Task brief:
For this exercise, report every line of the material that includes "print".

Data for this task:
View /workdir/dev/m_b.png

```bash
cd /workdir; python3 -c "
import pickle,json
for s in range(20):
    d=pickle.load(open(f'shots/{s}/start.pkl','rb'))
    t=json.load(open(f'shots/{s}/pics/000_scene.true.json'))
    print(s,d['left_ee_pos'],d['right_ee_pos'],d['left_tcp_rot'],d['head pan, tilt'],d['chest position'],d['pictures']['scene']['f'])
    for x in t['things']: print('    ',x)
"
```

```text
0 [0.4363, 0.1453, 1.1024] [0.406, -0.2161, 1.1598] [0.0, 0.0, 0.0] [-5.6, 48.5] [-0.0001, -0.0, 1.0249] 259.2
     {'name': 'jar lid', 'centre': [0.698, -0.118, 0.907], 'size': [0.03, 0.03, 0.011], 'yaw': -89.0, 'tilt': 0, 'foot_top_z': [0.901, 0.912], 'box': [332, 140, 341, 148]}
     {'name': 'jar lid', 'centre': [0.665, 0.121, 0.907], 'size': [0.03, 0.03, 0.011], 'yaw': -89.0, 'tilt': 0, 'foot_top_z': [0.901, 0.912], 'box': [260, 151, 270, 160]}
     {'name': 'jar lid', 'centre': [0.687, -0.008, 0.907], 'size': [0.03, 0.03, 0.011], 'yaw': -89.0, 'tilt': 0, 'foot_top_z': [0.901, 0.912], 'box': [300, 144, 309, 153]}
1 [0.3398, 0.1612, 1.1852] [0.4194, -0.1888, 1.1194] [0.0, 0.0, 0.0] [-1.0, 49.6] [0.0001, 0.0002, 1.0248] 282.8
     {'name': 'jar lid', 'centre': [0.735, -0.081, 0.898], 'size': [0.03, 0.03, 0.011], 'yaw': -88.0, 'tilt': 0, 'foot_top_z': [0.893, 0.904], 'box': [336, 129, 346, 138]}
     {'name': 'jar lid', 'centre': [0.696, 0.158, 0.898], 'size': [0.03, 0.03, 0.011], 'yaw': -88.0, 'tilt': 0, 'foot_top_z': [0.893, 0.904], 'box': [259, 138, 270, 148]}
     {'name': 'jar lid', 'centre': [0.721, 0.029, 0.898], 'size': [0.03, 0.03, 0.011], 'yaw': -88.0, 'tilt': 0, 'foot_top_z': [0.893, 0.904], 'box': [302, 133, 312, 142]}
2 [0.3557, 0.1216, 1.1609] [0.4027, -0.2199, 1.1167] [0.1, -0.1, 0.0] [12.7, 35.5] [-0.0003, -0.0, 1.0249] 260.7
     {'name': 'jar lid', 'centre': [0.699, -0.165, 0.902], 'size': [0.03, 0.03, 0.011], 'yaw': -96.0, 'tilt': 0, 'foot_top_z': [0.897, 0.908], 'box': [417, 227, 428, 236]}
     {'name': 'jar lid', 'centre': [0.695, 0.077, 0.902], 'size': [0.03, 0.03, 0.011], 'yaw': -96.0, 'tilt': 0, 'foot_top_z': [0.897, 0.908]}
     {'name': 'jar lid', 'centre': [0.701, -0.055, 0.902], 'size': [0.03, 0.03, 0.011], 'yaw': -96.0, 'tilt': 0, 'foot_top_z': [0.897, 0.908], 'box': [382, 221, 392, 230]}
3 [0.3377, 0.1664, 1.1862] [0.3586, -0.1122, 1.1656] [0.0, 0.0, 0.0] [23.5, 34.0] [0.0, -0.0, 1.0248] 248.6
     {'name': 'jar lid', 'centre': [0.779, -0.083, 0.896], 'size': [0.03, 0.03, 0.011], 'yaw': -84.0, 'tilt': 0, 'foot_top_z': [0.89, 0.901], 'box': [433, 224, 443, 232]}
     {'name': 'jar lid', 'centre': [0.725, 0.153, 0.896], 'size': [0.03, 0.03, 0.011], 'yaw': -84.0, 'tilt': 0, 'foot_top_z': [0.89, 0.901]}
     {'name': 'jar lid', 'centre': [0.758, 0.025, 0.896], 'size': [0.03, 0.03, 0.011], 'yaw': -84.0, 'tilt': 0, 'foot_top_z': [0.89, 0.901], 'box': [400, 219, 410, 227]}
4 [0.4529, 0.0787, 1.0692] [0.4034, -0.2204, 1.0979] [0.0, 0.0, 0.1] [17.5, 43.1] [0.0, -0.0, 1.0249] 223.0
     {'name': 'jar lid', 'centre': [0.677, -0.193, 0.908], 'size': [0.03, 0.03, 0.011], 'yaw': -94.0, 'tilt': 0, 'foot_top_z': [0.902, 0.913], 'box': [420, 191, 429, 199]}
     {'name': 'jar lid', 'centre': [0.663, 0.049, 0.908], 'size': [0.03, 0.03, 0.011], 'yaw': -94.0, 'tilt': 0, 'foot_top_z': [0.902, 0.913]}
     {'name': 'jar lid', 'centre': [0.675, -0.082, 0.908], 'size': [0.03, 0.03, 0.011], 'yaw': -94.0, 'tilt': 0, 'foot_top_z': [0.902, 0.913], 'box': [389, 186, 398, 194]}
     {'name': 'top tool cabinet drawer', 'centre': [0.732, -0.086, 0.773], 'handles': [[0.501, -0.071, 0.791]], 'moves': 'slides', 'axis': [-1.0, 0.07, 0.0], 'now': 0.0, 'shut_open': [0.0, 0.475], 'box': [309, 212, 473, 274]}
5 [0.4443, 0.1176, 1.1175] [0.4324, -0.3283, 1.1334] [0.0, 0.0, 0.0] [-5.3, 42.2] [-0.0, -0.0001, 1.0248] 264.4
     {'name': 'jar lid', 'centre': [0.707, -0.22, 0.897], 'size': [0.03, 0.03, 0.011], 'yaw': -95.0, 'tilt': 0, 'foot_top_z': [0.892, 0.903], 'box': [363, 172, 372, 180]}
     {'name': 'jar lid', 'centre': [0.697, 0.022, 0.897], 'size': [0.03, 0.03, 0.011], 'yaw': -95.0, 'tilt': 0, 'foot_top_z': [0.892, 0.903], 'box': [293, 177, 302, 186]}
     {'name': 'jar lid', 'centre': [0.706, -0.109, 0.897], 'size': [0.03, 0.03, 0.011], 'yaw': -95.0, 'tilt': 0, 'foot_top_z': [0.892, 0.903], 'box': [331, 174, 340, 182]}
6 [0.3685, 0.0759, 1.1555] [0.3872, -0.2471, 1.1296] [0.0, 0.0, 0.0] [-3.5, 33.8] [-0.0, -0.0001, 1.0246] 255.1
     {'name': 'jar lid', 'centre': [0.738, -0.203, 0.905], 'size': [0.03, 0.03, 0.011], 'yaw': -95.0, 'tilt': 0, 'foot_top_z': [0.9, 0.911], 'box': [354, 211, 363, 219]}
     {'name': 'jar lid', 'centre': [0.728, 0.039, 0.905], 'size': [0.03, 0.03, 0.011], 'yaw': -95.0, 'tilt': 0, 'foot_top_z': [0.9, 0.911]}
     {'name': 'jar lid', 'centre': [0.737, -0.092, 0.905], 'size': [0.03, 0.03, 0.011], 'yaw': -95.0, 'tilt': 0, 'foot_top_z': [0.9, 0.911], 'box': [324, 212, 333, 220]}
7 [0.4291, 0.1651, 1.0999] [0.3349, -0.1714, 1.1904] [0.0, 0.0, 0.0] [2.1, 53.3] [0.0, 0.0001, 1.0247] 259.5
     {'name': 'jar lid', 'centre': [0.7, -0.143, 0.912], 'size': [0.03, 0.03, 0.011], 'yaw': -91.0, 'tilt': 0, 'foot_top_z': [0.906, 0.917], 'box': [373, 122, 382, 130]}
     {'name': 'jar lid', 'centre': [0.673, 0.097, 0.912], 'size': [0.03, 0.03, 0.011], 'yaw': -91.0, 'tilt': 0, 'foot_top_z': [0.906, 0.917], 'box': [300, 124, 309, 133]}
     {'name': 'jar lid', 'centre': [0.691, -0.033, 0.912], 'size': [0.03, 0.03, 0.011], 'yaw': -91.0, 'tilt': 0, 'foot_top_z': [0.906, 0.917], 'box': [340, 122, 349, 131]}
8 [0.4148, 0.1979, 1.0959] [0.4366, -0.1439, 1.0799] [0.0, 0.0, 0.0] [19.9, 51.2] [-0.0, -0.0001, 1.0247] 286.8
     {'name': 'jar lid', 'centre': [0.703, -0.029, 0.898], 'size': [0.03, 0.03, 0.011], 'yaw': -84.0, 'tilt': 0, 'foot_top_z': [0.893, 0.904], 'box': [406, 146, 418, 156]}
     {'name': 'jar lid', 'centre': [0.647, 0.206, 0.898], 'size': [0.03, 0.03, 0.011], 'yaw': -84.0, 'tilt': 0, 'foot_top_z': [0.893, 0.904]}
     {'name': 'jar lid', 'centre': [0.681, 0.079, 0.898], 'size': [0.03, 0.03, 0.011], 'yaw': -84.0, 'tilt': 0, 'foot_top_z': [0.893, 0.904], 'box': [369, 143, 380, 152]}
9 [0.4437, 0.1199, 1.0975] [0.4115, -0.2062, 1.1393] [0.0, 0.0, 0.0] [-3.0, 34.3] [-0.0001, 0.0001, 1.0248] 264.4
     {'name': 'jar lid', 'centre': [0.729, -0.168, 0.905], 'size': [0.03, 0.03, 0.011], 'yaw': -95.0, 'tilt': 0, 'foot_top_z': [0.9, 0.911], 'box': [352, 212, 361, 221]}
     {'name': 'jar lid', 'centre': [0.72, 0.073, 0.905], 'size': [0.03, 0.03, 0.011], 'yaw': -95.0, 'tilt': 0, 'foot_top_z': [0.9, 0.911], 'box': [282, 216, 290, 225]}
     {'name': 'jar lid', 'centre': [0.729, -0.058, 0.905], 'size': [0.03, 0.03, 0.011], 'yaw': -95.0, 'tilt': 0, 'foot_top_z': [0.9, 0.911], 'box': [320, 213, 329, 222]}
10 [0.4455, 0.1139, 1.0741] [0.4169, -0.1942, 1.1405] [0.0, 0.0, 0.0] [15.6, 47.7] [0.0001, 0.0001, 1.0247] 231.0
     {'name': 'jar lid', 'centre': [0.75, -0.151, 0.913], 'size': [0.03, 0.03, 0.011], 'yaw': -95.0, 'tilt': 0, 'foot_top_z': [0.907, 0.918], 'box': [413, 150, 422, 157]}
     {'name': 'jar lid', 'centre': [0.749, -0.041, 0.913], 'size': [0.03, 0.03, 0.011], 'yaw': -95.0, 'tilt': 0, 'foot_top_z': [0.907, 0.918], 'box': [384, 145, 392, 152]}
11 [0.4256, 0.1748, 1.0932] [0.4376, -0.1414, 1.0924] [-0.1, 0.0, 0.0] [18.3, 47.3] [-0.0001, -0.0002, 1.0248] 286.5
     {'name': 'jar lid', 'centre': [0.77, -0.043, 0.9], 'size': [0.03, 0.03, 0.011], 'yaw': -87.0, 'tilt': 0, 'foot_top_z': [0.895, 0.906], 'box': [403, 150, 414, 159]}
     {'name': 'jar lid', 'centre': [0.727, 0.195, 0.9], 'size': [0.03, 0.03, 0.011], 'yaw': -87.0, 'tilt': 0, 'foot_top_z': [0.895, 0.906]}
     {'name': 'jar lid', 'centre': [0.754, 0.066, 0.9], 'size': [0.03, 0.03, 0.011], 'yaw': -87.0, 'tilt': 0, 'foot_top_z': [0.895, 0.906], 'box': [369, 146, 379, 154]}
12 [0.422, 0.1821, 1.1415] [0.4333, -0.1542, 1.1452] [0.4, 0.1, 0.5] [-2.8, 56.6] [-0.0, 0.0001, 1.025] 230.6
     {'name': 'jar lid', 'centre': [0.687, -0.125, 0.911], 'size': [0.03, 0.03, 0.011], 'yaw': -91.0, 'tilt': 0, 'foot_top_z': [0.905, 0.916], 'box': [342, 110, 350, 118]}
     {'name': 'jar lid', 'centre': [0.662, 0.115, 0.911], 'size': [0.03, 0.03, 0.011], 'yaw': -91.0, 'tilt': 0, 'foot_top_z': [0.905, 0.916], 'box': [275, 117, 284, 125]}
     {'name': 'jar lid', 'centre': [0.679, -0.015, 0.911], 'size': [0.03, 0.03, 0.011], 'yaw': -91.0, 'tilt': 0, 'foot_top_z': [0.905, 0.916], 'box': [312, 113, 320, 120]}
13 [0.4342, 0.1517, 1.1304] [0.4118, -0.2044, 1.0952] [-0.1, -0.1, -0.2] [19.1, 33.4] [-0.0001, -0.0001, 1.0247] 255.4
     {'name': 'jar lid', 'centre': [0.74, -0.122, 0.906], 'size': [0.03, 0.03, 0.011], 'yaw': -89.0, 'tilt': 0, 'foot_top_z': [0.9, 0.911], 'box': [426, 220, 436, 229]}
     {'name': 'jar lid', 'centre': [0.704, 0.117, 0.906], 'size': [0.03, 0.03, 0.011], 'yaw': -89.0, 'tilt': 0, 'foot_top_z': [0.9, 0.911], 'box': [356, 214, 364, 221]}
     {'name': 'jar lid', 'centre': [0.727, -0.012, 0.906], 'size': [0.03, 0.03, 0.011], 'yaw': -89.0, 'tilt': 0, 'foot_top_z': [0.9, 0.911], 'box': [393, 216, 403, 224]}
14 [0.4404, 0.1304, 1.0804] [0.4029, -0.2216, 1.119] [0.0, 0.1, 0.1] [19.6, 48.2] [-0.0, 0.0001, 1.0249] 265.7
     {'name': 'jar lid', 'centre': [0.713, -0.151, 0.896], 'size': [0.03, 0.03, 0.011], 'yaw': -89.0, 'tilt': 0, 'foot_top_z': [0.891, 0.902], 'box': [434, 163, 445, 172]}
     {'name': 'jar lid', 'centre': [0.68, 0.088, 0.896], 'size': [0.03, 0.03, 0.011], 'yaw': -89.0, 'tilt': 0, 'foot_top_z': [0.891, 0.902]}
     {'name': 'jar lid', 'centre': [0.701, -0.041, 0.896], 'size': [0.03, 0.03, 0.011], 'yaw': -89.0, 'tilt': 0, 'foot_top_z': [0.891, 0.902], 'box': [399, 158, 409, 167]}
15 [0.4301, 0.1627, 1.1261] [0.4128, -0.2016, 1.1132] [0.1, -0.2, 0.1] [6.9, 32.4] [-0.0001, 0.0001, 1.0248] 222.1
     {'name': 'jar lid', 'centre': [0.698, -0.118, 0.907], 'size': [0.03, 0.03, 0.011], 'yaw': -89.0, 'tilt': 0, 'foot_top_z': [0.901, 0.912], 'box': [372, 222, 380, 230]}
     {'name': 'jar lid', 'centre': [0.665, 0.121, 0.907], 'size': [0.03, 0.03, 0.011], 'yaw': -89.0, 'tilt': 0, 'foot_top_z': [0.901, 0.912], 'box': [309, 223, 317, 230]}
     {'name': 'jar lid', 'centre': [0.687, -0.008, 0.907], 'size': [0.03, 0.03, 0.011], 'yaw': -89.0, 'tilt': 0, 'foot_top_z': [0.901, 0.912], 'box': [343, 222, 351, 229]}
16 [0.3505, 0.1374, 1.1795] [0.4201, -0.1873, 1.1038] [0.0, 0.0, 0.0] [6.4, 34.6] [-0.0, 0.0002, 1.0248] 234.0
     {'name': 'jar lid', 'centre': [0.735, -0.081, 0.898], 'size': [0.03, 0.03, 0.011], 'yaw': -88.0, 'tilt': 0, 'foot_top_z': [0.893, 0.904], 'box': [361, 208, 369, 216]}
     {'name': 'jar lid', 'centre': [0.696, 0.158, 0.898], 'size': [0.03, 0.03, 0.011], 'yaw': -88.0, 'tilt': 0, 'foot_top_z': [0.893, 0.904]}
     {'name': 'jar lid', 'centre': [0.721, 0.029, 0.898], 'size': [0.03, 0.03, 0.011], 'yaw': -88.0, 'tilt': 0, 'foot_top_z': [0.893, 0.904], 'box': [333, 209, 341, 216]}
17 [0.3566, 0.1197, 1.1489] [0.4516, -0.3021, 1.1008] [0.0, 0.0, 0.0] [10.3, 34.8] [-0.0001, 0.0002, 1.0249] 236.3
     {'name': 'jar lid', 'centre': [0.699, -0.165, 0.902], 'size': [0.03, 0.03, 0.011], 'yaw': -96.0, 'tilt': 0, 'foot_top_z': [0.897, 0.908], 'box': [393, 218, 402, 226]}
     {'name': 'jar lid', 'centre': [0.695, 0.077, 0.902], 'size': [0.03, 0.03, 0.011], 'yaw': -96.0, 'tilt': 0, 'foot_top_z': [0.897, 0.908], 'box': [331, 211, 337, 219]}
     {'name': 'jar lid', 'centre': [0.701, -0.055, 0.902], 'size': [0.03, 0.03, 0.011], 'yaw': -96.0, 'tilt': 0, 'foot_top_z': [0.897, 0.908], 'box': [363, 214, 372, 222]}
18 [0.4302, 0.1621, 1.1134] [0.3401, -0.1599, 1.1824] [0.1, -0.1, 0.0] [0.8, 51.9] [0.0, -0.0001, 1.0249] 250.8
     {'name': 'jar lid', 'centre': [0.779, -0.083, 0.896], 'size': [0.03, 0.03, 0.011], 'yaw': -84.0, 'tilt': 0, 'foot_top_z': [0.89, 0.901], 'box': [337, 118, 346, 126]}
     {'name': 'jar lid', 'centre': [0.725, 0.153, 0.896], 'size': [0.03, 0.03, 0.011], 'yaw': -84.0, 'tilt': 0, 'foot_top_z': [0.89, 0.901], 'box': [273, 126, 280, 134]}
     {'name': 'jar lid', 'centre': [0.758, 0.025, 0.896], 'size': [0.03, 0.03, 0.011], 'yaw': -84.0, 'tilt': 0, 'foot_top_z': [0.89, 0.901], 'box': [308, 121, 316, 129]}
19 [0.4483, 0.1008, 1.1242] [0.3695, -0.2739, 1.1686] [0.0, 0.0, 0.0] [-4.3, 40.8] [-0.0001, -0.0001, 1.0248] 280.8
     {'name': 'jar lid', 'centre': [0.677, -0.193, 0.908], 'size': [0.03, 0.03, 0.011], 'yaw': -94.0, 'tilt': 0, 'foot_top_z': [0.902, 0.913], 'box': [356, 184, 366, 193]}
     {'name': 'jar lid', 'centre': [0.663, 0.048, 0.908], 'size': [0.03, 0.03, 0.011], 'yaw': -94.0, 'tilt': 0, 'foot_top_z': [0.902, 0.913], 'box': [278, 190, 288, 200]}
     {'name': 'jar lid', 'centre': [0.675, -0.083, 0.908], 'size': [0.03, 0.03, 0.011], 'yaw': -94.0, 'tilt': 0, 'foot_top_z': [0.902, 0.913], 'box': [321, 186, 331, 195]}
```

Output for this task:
    print(s,d['left_ee_pos'],d['right_ee_pos'],d['left_tcp_rot'],d['head pan, tilt'],d['chest position'],d['pictures']['scene']['f'])
    for x in t['things']: print('    ',x)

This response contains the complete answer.